HARTFORD, Conn. — Bringing home a newborn baby for the first time is always memorable, but it can be problematic if you have an aggressive or territorial dog at home. The Connecticut Humane Society does see a few cases where the owners will have to give up their family dog because it doesn’t get along with the new human child.
Susan Wolschlager from the Connecticut Humane Society says with a little preparation and training, you can avoid that stress and ensure a safer environment for everybody to coexist peacefully.
She says, “You can start things early. The first and probably easiest thing to do is to make sure your dog is really in tip top shape on their listening skills, their self-control, and their commands.”
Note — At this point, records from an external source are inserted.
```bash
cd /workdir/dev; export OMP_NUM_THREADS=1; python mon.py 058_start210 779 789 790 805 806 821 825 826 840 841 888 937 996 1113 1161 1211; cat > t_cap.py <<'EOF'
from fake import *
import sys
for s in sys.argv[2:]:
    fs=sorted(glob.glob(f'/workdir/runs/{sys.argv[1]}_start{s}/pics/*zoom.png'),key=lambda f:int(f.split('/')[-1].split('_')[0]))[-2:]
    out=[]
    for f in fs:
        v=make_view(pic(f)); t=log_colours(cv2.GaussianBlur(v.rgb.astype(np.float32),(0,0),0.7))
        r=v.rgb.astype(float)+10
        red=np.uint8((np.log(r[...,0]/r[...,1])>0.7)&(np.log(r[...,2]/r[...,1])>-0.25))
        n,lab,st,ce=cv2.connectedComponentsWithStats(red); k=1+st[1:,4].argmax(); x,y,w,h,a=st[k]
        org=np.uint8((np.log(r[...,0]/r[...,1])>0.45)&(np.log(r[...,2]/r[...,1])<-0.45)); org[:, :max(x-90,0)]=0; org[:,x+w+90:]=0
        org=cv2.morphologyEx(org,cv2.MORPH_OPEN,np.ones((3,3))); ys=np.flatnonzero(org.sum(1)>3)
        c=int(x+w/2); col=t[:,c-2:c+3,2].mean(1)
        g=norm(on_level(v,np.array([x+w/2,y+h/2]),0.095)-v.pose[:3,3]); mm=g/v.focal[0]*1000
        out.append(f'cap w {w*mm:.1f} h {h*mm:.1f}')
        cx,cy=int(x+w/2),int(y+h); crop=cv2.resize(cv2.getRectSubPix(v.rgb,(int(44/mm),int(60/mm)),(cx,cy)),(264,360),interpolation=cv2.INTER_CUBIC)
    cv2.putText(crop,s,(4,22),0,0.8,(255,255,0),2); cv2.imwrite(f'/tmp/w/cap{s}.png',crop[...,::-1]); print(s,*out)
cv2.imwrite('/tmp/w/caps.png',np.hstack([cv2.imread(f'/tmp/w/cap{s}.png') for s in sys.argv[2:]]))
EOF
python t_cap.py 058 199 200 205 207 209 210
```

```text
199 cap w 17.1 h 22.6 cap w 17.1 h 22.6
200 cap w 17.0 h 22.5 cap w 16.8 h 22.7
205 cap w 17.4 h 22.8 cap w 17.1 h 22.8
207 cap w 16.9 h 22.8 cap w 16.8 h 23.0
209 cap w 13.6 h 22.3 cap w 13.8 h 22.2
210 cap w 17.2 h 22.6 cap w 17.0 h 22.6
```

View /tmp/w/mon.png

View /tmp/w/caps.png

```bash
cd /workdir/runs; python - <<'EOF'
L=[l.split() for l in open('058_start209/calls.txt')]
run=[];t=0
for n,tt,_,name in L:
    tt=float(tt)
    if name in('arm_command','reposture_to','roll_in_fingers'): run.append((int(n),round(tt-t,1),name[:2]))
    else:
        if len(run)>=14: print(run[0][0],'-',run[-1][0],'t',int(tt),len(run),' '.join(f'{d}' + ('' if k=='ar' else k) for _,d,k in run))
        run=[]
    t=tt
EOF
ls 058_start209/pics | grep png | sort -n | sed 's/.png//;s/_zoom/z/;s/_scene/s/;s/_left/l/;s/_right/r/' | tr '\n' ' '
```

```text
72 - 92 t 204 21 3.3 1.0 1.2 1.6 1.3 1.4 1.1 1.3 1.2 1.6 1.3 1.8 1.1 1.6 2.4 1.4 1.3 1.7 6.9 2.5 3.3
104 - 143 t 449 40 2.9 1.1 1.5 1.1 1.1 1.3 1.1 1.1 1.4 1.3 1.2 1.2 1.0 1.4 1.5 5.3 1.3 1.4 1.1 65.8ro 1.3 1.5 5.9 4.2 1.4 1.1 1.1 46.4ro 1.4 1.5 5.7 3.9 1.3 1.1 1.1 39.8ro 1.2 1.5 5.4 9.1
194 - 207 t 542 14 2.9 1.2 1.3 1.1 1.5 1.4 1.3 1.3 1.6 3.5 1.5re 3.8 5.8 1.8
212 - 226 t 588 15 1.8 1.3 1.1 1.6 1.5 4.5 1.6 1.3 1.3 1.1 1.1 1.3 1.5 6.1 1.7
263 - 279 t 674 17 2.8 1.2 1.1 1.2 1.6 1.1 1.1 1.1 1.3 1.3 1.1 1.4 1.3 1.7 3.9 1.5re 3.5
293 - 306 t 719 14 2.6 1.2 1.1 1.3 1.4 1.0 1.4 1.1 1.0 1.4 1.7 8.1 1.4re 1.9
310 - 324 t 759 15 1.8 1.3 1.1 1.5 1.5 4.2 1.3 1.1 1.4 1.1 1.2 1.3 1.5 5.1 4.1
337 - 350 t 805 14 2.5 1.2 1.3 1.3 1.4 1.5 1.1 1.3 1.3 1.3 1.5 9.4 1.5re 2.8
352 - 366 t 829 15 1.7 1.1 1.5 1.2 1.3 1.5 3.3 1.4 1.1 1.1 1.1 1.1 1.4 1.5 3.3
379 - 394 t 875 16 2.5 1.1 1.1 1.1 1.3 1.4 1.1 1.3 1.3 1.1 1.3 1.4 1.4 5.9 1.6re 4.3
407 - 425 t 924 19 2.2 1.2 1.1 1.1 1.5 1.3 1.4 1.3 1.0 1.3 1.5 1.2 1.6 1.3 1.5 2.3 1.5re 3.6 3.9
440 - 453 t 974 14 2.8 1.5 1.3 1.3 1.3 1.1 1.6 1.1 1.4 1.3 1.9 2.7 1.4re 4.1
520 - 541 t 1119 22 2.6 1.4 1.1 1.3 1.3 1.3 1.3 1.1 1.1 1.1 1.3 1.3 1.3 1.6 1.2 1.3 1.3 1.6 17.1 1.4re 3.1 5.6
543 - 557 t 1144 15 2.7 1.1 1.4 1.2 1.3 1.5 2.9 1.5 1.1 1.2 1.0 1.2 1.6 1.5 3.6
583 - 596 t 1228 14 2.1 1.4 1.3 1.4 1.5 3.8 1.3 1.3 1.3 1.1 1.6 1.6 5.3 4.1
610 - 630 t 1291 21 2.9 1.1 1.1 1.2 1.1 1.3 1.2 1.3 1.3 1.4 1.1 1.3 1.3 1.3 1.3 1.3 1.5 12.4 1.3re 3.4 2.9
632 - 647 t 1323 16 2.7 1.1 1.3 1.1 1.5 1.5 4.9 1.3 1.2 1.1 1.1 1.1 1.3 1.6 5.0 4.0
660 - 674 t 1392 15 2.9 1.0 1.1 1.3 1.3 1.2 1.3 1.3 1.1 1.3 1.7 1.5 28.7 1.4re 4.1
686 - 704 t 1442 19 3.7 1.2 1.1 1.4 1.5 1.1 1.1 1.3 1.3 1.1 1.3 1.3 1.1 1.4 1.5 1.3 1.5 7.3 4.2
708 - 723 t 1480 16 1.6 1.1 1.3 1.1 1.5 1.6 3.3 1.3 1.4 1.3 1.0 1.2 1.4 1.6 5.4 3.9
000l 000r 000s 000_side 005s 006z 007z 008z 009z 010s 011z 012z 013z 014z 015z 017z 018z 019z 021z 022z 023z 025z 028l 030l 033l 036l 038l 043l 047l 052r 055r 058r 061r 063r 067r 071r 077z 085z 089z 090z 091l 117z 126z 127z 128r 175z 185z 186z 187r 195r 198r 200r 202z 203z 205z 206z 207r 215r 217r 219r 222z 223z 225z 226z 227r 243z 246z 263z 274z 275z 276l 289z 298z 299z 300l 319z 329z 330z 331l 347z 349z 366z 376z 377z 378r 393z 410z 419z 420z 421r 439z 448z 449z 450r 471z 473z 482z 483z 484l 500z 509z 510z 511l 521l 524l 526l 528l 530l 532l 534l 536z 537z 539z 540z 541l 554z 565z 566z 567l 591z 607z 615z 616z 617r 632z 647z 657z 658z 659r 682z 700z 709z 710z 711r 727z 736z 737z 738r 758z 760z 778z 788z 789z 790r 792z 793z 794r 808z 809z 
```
I reached out to Tails U Win, a dog training center in Manchester. Cindy LaPorte has decades of experience learning canine behavior, and told us, “The biggest thing is setting the dogs up to be correct, to be successful, and not to ever punish the dog in the presence of the new baby in the room.”
She says you also want to prepare your pooch for the sounds that come along with a newborn, as ear piercing as they may be. Something as simple as a Youtube clip of a crying baby may help to acclimate your dog to the screech from a newborn baby.
So now it’s time to bring baby home. At the moment you walk in the door, Cindy says, “I would have it just as calm as possible and walk in matter of factly.”
And while of course it’s important to cater to the baby’s needs, you have to remember your dog needs a safe place for when they’re feeling overwhelmed. LaPorte told us that keeping the dog’s crate or bed off-limits to the baby is important. As the kid grows older, it’s wise to give your dog the option to go relax if the baby is stressing them out.
And one last bit of advice from Susan: “Just like with kids, a routine makes your animal feel safe, they know what to expect. It’s comforting to them.”
It comes down to preparation and remaining calm when the introduction is made. As the baby grows up, teach him or her to respect the animal and be gentle. Your dog will appreciate it, and hopefully they’ll return the favor!